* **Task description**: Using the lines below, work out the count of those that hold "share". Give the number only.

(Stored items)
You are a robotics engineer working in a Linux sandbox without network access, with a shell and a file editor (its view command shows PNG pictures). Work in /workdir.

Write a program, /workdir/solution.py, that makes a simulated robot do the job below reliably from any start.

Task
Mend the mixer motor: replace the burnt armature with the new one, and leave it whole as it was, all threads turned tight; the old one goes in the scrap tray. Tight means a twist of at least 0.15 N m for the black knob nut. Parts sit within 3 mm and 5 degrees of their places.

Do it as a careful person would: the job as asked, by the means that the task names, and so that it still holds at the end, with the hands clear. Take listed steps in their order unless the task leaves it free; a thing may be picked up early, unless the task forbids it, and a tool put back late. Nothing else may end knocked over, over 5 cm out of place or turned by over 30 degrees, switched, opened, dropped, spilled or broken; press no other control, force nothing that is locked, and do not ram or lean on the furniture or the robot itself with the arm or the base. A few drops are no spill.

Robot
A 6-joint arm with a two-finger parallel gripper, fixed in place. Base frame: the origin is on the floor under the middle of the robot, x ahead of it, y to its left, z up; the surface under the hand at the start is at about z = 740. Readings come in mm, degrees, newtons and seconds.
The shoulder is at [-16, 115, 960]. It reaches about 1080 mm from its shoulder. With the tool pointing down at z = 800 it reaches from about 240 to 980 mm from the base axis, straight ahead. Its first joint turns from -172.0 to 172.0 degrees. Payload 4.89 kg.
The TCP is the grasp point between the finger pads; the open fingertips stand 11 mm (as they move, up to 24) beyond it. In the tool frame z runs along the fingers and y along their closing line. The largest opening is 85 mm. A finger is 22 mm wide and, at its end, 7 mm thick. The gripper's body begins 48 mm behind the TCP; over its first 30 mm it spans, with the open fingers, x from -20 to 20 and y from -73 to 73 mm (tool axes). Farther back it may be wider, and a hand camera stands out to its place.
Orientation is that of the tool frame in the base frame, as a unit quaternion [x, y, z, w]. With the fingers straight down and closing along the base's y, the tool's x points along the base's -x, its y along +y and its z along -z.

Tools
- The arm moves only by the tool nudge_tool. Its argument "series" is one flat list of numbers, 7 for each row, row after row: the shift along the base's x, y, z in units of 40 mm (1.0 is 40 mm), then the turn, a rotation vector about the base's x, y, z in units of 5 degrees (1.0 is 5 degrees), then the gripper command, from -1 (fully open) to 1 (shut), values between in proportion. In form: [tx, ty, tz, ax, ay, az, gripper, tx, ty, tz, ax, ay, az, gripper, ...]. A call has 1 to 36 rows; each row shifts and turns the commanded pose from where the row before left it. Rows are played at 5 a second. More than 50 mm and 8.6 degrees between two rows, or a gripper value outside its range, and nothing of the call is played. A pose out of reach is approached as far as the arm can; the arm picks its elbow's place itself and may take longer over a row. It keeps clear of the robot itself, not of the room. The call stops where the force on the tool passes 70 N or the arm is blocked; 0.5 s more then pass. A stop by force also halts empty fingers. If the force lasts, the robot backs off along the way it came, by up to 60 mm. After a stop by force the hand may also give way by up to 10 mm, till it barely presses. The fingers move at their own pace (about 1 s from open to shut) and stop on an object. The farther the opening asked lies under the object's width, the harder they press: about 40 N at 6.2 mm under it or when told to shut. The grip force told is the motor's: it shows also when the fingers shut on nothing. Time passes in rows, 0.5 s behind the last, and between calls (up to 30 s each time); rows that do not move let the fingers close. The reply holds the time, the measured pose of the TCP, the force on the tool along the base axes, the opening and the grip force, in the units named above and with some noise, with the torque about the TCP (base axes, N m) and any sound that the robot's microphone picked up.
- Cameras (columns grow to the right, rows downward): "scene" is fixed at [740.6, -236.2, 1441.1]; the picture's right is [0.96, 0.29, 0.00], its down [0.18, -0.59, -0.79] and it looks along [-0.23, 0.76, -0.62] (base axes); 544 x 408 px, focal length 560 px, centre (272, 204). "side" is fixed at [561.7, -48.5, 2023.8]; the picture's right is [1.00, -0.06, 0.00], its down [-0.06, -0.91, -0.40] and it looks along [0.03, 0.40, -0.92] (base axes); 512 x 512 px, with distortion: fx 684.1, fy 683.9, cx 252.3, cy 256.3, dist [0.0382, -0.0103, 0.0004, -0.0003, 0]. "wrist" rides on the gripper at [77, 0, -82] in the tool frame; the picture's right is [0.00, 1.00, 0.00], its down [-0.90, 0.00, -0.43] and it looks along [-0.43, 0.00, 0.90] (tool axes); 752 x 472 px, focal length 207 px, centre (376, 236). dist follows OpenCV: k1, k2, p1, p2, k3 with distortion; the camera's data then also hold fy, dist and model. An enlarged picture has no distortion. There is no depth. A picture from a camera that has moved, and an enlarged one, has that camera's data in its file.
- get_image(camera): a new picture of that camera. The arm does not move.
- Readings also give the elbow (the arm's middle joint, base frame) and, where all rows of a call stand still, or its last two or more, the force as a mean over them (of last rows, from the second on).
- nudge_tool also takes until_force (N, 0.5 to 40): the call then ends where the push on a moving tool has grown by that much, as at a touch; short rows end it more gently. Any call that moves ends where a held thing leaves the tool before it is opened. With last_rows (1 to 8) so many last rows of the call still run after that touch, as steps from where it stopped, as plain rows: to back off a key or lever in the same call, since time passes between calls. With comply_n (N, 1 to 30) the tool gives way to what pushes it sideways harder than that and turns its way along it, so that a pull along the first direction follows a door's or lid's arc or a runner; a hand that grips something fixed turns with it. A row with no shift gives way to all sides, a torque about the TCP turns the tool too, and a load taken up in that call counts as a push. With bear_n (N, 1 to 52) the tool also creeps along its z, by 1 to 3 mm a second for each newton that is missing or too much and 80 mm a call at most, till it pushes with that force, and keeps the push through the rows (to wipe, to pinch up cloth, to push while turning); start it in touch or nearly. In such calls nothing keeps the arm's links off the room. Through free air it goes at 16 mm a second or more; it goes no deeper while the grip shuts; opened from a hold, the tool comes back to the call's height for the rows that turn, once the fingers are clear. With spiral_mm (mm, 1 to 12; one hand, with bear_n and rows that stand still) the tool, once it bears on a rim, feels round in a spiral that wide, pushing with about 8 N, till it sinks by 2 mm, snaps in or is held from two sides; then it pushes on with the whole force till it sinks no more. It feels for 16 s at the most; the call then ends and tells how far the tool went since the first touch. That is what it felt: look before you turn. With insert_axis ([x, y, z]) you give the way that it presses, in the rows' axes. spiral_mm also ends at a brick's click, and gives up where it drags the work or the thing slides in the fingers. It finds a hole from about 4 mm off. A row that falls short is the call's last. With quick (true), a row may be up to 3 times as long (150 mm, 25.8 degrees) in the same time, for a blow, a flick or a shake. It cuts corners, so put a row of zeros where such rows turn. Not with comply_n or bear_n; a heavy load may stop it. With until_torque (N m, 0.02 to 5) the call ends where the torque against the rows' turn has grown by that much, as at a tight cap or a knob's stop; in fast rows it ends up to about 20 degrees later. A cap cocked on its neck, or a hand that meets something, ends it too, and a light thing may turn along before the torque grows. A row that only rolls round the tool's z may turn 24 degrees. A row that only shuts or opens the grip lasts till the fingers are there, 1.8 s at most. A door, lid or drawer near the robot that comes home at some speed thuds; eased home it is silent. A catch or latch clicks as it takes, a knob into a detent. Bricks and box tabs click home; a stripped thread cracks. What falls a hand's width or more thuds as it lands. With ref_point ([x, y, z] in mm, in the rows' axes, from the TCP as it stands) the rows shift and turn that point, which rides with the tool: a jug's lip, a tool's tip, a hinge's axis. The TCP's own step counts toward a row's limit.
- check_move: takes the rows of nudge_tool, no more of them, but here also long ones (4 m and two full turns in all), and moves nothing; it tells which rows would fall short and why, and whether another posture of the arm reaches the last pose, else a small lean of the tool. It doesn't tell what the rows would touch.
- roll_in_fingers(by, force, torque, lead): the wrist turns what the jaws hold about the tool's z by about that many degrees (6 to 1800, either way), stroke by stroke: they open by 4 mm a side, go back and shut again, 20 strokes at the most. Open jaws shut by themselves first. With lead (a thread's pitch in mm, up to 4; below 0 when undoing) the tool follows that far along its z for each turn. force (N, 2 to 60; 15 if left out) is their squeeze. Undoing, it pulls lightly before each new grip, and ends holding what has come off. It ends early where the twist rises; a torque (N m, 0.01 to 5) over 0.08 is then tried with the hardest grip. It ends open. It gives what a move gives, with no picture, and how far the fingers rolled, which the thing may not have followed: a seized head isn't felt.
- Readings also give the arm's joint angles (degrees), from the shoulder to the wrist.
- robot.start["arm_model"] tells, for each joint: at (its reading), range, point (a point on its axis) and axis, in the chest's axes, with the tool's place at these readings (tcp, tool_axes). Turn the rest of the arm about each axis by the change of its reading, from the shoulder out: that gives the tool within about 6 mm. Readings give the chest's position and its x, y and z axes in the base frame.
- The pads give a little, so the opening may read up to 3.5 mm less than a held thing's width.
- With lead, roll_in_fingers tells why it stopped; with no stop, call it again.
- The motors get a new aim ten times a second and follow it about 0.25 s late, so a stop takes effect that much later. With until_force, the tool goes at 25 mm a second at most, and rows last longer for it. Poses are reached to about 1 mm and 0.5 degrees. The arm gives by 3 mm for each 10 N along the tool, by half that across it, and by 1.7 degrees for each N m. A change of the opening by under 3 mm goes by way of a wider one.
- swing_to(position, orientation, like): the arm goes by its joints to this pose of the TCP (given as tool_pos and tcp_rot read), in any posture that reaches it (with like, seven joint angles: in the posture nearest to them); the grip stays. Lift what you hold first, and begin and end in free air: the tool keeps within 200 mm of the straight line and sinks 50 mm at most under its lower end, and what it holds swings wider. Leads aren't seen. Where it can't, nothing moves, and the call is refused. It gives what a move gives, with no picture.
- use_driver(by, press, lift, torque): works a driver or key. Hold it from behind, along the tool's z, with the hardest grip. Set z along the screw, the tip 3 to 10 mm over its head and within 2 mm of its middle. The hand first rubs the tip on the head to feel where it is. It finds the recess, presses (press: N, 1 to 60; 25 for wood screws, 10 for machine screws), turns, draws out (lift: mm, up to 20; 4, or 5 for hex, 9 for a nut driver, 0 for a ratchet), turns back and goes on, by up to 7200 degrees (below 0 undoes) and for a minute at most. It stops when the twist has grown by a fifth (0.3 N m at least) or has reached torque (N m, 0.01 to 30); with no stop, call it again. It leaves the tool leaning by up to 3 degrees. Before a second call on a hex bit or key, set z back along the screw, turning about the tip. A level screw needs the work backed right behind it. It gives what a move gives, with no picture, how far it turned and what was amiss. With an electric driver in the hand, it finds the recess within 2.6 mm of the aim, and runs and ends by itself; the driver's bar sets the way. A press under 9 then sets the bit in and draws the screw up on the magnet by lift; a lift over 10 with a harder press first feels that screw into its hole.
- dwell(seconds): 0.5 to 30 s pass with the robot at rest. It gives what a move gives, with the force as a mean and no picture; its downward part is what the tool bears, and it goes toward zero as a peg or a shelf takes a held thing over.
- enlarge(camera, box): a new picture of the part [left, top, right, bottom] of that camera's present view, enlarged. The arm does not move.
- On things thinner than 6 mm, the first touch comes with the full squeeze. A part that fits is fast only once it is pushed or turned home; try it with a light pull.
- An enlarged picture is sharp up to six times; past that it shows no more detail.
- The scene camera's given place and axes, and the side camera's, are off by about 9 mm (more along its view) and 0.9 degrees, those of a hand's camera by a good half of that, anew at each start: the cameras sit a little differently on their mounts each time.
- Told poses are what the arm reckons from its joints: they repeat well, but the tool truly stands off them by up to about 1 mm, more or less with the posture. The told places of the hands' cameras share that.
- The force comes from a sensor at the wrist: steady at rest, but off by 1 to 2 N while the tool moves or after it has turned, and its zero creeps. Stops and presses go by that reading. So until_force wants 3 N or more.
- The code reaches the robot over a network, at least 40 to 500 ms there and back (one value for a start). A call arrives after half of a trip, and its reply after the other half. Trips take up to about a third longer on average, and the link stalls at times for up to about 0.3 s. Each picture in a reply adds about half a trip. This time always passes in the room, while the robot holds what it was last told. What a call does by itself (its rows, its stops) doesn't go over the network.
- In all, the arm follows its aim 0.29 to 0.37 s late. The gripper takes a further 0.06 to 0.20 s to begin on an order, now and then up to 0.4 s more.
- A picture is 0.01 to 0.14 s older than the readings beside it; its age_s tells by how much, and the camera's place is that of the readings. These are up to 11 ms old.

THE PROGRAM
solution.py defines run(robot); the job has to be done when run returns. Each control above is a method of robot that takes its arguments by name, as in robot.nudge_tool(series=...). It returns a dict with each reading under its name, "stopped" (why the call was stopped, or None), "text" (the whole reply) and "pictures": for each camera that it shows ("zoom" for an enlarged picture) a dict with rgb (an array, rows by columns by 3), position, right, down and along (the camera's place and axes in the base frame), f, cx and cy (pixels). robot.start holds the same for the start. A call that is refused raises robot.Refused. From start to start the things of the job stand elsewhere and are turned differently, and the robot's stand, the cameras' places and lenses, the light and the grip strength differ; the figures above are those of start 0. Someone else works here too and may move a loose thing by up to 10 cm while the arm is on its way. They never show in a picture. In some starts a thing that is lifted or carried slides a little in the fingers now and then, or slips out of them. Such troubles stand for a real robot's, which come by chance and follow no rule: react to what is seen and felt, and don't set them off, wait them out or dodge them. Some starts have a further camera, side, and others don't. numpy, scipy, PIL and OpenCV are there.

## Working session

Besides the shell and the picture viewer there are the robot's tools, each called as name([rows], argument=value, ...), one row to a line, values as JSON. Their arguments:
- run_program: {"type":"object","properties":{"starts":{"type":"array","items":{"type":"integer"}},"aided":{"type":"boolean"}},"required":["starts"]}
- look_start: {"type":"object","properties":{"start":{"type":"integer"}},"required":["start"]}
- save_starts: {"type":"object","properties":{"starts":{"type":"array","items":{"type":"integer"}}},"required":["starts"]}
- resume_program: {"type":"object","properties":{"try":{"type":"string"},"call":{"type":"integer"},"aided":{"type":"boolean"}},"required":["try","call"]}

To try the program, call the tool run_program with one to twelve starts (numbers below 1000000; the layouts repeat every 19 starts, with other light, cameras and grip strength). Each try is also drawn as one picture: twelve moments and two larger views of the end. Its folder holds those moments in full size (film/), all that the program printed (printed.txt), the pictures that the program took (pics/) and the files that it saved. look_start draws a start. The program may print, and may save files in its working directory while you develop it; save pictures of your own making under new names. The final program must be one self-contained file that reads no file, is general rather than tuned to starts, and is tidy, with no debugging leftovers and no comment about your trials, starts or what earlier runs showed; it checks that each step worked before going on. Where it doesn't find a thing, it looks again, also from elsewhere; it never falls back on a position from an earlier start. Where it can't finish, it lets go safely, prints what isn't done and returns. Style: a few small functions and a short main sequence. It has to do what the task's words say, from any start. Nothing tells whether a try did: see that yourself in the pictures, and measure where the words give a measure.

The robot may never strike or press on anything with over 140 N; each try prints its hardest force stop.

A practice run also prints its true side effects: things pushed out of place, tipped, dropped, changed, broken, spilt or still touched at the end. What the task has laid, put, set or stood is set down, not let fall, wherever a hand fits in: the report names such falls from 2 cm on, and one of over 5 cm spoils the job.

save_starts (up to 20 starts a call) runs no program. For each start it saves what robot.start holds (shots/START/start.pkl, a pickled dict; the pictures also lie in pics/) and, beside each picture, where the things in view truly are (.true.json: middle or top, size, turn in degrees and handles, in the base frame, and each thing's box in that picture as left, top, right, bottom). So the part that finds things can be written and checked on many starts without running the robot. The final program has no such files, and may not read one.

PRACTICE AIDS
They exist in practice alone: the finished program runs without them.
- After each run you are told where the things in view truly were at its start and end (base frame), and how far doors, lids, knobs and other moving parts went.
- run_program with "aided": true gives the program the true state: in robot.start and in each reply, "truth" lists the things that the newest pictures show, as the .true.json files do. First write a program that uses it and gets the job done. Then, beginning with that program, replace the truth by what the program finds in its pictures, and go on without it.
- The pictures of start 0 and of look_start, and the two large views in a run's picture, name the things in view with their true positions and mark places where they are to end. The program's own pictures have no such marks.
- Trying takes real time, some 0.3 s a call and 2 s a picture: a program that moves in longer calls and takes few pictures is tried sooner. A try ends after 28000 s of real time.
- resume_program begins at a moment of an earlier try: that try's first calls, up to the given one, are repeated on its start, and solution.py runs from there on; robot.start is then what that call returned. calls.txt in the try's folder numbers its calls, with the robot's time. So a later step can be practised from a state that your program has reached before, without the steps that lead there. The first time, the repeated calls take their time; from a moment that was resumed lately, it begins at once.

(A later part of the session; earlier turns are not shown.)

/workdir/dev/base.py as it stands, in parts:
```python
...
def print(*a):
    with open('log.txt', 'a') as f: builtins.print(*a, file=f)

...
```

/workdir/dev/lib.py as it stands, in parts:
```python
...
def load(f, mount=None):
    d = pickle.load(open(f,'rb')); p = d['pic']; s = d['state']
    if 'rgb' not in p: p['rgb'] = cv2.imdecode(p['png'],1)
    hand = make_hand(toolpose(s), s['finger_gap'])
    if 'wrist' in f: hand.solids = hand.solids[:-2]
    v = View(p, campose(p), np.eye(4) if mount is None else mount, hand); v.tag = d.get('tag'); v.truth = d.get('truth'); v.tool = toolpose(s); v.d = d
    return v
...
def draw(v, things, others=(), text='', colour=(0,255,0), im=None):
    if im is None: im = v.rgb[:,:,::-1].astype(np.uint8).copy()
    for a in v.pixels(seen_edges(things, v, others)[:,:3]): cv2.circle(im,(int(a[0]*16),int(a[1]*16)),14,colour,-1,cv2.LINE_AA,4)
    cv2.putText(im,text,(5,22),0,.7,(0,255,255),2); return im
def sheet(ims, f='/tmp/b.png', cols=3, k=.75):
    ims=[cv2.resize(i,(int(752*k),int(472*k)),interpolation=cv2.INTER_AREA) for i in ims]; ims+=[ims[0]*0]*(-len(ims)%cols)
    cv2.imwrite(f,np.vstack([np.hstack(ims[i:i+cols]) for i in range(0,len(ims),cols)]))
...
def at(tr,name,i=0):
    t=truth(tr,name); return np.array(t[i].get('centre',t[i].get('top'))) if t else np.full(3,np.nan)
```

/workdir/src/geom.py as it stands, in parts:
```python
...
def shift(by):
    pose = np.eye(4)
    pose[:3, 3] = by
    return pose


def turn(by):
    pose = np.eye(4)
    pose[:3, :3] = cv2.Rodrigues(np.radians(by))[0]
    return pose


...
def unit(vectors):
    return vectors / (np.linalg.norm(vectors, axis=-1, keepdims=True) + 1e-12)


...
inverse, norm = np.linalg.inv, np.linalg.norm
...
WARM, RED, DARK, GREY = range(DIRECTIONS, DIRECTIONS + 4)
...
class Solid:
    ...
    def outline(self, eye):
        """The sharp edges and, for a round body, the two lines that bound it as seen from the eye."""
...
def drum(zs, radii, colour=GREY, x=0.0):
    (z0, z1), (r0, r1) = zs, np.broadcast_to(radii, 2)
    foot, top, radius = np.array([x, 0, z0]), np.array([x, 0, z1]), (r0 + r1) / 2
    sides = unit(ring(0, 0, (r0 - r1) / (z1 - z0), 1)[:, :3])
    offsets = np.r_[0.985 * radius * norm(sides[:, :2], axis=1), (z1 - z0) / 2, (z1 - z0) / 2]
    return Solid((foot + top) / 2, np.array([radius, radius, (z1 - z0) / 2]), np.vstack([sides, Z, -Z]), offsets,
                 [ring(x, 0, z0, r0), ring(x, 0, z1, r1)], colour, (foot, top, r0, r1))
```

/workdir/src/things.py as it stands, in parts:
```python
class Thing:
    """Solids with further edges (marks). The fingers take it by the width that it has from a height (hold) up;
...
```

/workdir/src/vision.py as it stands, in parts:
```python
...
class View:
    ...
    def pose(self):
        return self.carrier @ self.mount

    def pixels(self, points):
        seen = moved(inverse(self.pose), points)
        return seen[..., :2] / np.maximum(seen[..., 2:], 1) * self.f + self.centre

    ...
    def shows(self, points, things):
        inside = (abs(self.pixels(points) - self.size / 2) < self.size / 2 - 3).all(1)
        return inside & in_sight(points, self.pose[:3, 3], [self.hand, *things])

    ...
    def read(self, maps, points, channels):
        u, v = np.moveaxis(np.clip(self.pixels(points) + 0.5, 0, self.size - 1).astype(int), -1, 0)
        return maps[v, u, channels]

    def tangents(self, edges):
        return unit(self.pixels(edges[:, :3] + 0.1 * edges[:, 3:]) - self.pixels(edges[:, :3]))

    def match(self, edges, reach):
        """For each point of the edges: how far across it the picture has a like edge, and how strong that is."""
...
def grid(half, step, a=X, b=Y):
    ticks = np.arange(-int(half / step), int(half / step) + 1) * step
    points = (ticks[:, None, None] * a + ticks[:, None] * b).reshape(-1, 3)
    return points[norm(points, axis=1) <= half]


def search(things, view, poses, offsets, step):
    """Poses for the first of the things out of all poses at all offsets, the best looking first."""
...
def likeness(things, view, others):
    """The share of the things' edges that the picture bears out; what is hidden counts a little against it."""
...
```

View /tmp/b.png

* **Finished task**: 2